Logo Credit Reference Bureaus (CRB)

As Small and Medium-sized Enterprises (SMEs) strive to recover from the devastating effects of COVID-19 lockdown, which has continued to ravage economies around the world, a scholar at a Catholic-founded Kenya-based university has appealed to Credit Reference Bureaus (CRBs) to stop listing defaulters who are struggling to settle their debts.

According to Sharon Osembo, a lecturer of Development Studies and Philosophy at the Nairobi-based Strathmore University, listing small business owners who have been unable to pay their loans frustrates their efforts to access funding for their businesses.

“Credit Reference Bureaus should not list people who have defaulted. When someone is listed by CRB, they are termed as a high-risk borrower and warn credit providers to be more careful when lending to such people. This affects their ability to access financial services in the future when they are in need of them,” said Ms. Osembo.
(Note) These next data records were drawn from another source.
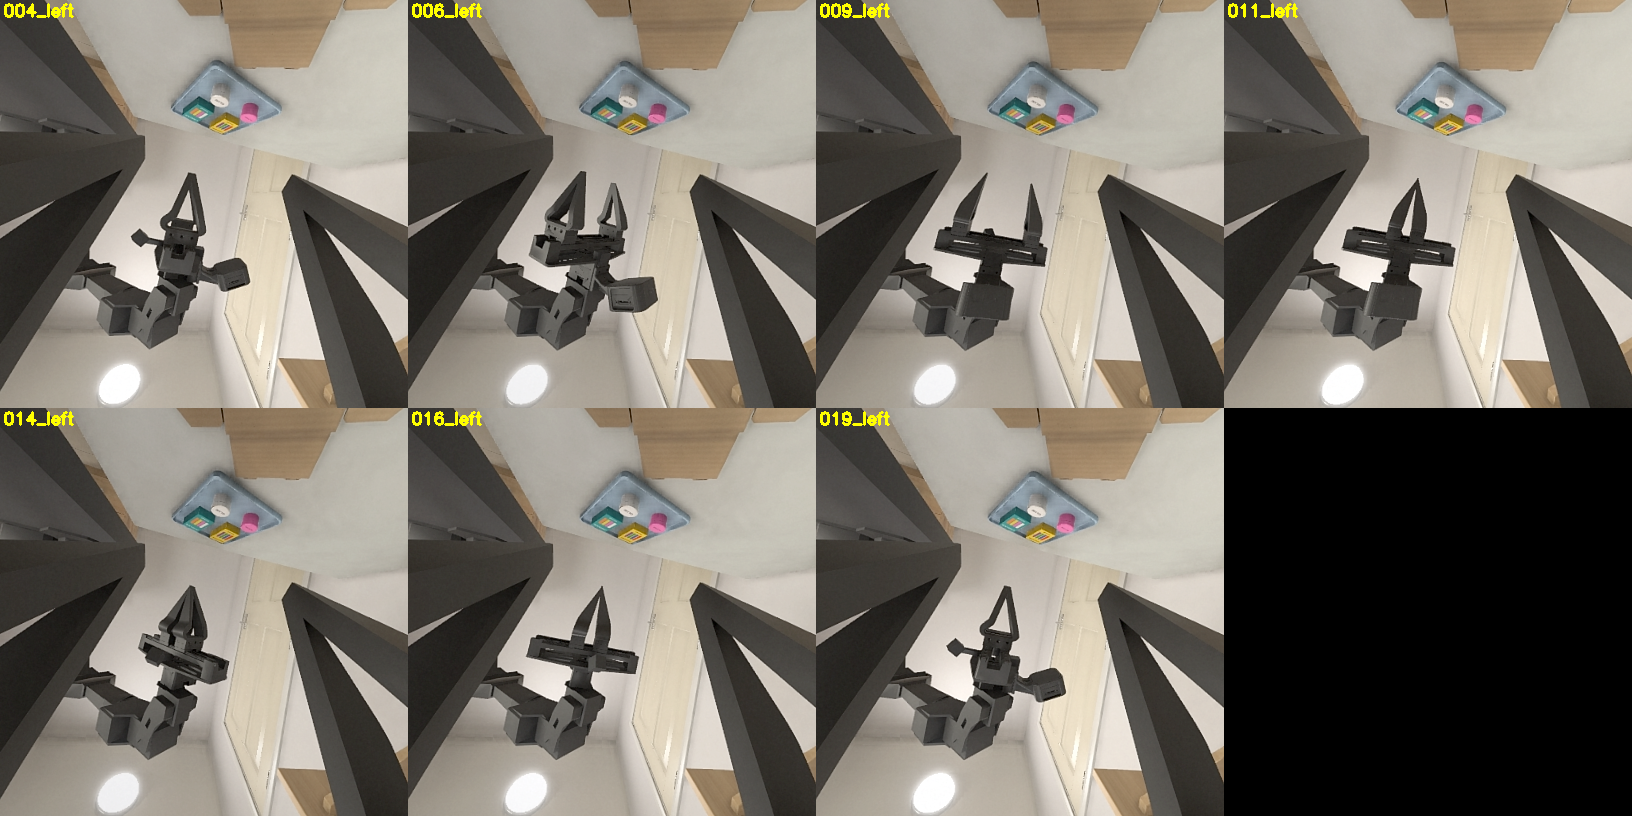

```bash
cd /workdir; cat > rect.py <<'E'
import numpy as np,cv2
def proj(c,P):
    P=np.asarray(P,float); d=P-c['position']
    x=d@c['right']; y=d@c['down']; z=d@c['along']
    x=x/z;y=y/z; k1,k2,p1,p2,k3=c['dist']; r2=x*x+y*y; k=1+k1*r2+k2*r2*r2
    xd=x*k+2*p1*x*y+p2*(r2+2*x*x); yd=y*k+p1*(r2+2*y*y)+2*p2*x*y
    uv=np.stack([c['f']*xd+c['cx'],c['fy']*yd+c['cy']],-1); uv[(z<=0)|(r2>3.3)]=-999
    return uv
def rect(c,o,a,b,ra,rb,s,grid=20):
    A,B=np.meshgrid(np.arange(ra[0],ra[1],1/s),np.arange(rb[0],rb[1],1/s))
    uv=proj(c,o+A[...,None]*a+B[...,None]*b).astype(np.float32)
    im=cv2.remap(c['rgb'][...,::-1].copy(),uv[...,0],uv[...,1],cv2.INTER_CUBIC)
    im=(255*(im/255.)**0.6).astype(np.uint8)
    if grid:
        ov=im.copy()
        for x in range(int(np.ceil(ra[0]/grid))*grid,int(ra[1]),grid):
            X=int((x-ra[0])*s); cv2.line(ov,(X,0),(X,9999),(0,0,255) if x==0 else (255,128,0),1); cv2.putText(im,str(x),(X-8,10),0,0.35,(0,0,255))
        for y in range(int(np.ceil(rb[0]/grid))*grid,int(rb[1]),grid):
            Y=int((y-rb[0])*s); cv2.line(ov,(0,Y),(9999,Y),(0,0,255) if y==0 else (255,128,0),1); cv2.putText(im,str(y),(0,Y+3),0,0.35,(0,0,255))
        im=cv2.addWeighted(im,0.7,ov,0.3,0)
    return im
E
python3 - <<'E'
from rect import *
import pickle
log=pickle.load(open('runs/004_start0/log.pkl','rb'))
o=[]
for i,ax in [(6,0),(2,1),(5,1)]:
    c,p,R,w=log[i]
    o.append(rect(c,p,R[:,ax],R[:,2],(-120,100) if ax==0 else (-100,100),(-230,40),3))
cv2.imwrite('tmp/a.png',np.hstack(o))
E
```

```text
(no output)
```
Ms. Osembo is one of the five scholars from around Africa who shared their reflections in a report by Harambee Africa International (HAI) dubbed, “COVID-19: Resilience in Sub-Saharan Africa,” which the leadership of the Rome-based organization sent to ACI Africa November 16.

The five interrogated issues around the effects of COVID-19 in their respective countries and attempted to predict the aftermath of the pandemic.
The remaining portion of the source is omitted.